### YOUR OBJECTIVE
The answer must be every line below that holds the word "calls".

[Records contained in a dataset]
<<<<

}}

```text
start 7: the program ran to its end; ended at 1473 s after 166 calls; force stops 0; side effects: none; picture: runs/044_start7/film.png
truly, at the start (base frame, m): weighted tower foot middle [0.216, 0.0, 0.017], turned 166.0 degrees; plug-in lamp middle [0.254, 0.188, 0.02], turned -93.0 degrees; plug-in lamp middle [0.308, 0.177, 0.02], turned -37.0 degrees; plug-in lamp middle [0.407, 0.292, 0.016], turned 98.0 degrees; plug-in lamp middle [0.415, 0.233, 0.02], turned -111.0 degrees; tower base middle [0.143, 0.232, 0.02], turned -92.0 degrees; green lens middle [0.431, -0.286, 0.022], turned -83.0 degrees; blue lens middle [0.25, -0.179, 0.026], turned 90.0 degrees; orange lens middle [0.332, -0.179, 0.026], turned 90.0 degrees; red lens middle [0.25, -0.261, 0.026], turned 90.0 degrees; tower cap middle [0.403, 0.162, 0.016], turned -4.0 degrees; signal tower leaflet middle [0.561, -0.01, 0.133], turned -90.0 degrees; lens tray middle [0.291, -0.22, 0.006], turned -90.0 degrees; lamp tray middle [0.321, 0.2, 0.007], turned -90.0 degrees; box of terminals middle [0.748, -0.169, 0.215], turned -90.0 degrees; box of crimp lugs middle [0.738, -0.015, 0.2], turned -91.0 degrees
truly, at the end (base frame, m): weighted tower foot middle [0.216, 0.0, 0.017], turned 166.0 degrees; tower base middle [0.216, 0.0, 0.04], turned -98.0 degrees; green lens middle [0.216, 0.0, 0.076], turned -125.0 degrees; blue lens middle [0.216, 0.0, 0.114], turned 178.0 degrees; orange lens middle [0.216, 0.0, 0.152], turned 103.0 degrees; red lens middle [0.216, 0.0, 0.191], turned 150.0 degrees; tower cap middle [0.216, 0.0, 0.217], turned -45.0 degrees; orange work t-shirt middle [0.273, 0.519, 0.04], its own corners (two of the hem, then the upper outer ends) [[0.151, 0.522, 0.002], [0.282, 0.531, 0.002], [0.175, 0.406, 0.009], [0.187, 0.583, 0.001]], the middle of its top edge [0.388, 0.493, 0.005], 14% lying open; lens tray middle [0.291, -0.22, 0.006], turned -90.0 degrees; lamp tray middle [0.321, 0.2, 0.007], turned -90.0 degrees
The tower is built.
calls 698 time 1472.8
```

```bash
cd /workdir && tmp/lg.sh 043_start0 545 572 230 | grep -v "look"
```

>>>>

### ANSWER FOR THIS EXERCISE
start 7: the program ran to its end; ended at 1473 s after 166 calls; force stops 0; side effects: none; picture: runs/044_start7/film.png
calls 698 time 1472.8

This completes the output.